Contracs: Com 28 anos de luta, qual a maior conquista da categoria das trabalhadoras domésticas, na sua opinião?
Creuza: Considero todas importantes. Destacaria a estabilidade para a trabalhadora gestante, o direito à carteira assinada e à contribuição previdenciária. Apesar de termos direito à carteira assinada há 39 anos, ainda não temos fiscalização. Mas o principal mesmo é visibildiade dada hoje à categoria. Antes não se falava em domésticas nos espaços de debate. Mas o caminho ainda é longo: dos 34 direitos garantidos hoje aos trabalhadores pela Constituição Federal, somente nove deles são reconhecidos para os trabalhadores domésticos.

Contracs: O Prêmio Direitos Humanos é a mais alta condecoração do Governo Brasileiro a personalidades e entidades que se destacaram na defesa, na promoção e no enfrentamento e combate à violação dos Direitos Humanos no país. Como esse diálogo pode ser benéfico para as trabalhadoras domésticas?
Creuza: Essa proximidade com a agenda do governo vai despertar a sociedade para as nossas questões. Você não pode ser notado se você não existe. Quando começamos a fazer debates em espaços como o de universidades, tudo foi mudando. Costumava-se dizer que a doméstica não gera lucro para o patrão, como um trabalhador de fábrica, por exemplo. Mas agora a sociedade está começando a ver que geramos saúde, educação, limpeza e bem-estar para a família do patrão. Cuidamos de bens pessoais que não têm preço, como os filhos.

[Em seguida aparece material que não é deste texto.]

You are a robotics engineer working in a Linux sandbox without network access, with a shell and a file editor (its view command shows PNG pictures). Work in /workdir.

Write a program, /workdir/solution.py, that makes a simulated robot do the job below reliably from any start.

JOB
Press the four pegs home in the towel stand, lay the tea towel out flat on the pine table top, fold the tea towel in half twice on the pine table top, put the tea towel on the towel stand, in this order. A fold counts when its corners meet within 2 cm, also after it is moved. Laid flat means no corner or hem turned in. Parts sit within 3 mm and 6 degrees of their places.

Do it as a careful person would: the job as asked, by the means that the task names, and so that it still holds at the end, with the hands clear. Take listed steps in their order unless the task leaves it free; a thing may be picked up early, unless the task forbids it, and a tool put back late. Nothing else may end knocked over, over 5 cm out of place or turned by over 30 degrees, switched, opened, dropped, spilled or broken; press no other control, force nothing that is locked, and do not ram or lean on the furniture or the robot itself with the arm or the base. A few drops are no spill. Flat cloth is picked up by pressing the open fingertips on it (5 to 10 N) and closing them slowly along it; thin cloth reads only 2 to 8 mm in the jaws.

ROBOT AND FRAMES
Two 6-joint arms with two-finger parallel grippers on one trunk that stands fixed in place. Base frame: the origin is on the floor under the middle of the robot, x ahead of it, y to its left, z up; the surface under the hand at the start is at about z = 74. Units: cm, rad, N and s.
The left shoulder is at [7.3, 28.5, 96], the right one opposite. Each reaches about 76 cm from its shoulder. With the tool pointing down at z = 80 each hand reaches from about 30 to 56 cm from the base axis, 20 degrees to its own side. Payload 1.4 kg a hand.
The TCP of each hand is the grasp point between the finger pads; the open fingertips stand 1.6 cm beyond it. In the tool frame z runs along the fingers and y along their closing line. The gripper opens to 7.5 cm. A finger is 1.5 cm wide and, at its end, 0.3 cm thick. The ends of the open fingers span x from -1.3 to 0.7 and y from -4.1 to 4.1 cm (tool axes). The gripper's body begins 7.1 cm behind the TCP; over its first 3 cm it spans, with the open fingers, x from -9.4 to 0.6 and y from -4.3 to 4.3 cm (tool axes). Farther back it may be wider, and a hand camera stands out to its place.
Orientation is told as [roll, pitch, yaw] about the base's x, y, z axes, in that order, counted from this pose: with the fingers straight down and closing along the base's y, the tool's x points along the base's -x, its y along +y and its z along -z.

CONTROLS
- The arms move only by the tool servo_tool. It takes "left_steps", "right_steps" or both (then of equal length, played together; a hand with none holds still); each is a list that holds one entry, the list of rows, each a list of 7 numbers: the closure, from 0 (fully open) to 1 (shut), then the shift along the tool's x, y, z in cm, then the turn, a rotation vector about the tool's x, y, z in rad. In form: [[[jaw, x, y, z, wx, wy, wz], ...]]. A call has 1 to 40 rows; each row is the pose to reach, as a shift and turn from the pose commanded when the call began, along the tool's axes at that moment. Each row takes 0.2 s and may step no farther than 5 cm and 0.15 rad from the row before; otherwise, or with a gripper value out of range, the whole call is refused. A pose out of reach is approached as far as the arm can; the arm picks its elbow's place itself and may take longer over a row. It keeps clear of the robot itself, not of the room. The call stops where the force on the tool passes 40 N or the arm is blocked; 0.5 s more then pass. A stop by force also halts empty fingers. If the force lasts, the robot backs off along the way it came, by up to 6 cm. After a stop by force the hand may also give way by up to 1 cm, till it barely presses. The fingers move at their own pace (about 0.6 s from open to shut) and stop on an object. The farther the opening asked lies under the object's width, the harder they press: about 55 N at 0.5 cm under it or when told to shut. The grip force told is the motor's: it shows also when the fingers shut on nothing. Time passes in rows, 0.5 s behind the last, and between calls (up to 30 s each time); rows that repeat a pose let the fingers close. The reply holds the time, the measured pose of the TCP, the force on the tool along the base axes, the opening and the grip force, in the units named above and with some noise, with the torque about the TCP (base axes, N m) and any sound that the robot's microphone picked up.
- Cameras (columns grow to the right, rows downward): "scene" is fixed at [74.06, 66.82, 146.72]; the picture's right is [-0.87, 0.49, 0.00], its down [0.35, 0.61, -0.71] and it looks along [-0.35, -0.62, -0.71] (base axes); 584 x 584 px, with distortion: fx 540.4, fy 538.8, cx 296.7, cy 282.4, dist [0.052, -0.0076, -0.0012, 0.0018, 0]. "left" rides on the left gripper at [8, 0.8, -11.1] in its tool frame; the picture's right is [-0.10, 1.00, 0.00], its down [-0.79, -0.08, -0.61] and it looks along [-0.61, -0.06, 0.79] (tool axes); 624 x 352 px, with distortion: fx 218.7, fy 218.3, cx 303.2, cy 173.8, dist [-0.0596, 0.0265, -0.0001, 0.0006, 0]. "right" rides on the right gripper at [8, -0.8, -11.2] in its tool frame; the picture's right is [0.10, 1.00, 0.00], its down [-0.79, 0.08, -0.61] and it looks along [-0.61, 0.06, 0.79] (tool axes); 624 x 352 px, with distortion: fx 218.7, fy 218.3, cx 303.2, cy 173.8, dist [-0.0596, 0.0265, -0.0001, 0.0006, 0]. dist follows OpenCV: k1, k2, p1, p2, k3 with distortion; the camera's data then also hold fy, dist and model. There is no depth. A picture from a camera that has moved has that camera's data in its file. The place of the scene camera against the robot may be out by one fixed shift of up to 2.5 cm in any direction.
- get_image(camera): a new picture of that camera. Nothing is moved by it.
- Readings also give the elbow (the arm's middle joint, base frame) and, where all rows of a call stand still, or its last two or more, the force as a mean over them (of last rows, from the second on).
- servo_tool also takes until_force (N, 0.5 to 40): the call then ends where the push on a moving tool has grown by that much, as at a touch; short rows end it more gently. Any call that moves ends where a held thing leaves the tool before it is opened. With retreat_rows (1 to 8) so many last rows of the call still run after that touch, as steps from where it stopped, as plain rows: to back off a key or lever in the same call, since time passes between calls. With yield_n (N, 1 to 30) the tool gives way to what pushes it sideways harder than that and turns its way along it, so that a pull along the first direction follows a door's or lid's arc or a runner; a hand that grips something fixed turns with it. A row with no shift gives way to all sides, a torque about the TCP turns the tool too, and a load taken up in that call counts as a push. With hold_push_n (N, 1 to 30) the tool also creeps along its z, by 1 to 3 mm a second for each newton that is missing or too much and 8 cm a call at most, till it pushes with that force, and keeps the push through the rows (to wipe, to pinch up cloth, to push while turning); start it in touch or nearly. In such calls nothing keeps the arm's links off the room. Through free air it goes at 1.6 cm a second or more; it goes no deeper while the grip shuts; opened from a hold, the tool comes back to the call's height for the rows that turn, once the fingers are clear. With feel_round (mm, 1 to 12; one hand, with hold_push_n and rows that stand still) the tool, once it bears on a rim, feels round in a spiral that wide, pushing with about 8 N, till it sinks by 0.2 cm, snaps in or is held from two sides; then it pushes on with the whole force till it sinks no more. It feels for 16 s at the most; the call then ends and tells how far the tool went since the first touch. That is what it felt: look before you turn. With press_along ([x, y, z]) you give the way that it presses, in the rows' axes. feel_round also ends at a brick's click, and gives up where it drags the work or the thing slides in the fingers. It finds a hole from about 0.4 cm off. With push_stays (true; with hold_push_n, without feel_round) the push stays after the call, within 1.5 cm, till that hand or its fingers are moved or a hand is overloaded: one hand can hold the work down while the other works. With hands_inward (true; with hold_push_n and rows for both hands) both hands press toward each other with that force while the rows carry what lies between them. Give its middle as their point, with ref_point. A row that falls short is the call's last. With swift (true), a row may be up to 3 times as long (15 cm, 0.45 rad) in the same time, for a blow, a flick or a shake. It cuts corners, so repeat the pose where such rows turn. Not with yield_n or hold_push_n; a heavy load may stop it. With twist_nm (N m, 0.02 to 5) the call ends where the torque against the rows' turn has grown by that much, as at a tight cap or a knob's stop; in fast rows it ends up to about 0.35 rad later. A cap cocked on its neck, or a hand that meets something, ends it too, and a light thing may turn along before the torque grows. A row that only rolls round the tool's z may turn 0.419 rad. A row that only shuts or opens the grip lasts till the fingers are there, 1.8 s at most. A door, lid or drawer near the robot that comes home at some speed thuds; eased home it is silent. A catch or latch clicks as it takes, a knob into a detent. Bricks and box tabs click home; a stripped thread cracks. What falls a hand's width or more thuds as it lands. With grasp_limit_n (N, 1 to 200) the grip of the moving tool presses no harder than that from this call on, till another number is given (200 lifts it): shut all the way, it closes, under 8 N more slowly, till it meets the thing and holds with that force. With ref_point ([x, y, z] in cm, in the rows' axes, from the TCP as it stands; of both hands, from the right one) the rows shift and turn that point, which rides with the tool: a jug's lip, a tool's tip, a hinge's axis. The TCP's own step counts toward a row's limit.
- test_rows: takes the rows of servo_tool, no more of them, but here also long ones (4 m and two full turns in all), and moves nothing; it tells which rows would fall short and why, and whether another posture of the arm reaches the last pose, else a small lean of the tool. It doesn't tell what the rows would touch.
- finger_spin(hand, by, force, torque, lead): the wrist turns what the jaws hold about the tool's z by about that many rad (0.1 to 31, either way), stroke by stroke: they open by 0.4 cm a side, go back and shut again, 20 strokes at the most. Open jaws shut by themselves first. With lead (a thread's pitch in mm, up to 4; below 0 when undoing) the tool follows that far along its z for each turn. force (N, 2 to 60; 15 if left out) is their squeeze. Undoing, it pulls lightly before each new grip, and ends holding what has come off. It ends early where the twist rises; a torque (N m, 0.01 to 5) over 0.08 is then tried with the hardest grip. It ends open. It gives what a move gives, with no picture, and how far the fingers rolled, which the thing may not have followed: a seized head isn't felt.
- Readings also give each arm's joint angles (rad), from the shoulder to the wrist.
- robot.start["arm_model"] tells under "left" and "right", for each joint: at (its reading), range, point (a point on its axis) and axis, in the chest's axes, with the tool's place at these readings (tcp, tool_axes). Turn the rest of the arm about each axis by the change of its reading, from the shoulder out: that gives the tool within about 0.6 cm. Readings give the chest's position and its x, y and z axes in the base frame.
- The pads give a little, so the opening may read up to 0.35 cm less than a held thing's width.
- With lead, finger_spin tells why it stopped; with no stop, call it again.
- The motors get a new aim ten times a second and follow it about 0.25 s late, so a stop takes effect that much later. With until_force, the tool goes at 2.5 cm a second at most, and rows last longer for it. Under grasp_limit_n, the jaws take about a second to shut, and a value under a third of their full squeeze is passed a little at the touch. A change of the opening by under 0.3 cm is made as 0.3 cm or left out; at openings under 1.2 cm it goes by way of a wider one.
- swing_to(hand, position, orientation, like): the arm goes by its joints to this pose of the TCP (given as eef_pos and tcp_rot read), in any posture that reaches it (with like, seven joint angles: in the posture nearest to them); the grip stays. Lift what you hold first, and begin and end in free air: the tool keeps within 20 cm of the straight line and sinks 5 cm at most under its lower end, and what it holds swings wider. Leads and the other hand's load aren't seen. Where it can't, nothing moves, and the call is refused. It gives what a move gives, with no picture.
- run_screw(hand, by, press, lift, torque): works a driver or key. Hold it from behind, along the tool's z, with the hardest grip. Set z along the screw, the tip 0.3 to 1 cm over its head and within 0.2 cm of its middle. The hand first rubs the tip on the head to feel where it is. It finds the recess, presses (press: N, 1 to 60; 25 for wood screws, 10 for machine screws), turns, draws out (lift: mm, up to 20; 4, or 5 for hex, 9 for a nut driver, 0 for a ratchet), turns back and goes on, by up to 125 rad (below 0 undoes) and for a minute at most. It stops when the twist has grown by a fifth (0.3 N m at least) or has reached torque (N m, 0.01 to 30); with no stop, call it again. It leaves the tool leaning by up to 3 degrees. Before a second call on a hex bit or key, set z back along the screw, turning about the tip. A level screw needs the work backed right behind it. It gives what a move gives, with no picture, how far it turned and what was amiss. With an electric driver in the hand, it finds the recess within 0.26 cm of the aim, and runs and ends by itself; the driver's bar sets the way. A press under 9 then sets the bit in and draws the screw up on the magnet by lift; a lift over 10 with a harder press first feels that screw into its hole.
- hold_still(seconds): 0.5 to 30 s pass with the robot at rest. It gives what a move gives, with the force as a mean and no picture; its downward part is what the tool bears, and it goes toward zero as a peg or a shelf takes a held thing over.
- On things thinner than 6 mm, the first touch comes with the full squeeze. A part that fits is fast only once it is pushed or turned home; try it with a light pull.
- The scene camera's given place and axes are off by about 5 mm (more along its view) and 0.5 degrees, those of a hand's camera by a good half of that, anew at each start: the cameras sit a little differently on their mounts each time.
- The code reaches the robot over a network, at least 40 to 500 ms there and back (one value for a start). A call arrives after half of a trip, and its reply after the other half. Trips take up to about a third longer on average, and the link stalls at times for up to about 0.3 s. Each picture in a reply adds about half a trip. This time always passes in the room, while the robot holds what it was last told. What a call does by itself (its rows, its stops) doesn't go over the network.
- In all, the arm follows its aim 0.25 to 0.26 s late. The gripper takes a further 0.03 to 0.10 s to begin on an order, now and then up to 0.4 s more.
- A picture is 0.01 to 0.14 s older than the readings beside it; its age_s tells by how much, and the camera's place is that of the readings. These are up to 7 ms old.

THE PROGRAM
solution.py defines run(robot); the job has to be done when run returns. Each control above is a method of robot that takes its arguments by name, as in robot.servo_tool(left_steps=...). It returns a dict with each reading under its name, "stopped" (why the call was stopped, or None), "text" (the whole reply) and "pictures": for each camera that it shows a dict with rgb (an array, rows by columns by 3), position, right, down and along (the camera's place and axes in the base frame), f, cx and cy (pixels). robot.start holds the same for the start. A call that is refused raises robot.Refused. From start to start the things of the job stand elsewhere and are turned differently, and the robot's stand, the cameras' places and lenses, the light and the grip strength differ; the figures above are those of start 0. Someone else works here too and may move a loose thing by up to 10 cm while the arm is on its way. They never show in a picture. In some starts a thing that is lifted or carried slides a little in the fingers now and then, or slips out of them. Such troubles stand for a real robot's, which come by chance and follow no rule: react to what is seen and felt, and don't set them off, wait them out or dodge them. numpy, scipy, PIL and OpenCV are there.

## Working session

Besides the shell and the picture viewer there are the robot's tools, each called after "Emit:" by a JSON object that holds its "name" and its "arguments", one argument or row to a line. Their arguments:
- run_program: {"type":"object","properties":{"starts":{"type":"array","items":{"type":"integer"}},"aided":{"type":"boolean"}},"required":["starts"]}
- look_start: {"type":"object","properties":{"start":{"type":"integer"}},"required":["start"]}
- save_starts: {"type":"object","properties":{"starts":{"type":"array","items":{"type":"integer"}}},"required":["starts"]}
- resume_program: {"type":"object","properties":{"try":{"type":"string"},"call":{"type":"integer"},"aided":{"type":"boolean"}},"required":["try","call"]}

Contracs: Quais os principais desafios para vencer esse tipo de visão proconceituosa de que não há lucro para o patronal?
Creuza: Há um problema no reconhecimento dos direitos constitucionais para as domésticas pelos três poderes (Judiciário, Executivo e Legislativo) que impedem certos avanços, já que os respresentantes desses poderes são todos patrões. Para resolver essa problemática, dependemos da organização da categoria, da mudança da mentalidade da sociedade e de parlamentares comprometidos com a nossa causa. Os movimentos de mulheres também são grandes parceiros. O preconceito com as domésticas está declarado até na Constituição Federal, no artigo 7º, que garante os direitos trabalhistas, “exceto para os trabalhadores domésticos”. Então, todos são iguais perante a Lei, menos as domésticas? É a Lei maior do país discriminando uma categoria formada, em sua maioria, por mulheres negras. Precisamos alterar já esse artigo. E esse é o grande próximo passo.

Contracs: E a ratificação da Convenção da Organização Internacional do Trabalho (OIT) pelo Brasil? O que pode ser feito no ano que se inicia para acelerar esse processo?
Creuza: Continuar mobilizando, comprometendo os parlamentares. Esse foi um ano de fato muito especial para as domésticas. Em junho, na 100ª conferência da OIT, conseguimos uma convenção específica, a 189, e o Brasil se comprometeu a ratificá-la. Outro grande passo é a inclusão da trabalhadora doméstica na Consolidação das Leis Trabalhistas (CLT).